How To Ride A Dead Horse:
 1. Buy a stronger whip.
 2. Change riders.
 3. Thraten the horse with termination.
 4. Arrange to visit other countries to see how others ride dead horses.

 5. Appoint a committee to study the horse.  (University funding on its
way!)
 6. Lower the standards so theat dead horses can be included.
 7. Re-classify the dead horse as "living impaired."
 8. Hire outside contractors to ride the dead horse.
 9. Harness several dead horses together to increas the speed.

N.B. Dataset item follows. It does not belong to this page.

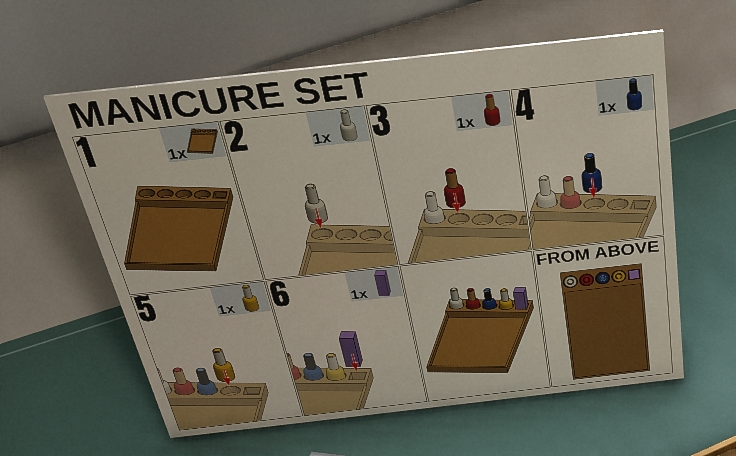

10. Provide additional funding and/or training to increase the dead
horse's performance.
11. Conduct a productivity study to see if lighter riders would improve
the dead horse's importance.
12. Declare that as dead horses do not have to be fed, it is less
costly, carries lower overhead, and therefore contributes substantially
more to the bottom line of the economy than do some other horses.
(sounds like washington lobbyists)
13. Re-write the expected performance requirements for all horses.
14. Promote the dead horse to a supervisory position.
15. Ask for a government grant to study the dead horse.
16. Make a display or memorial for the dead horse.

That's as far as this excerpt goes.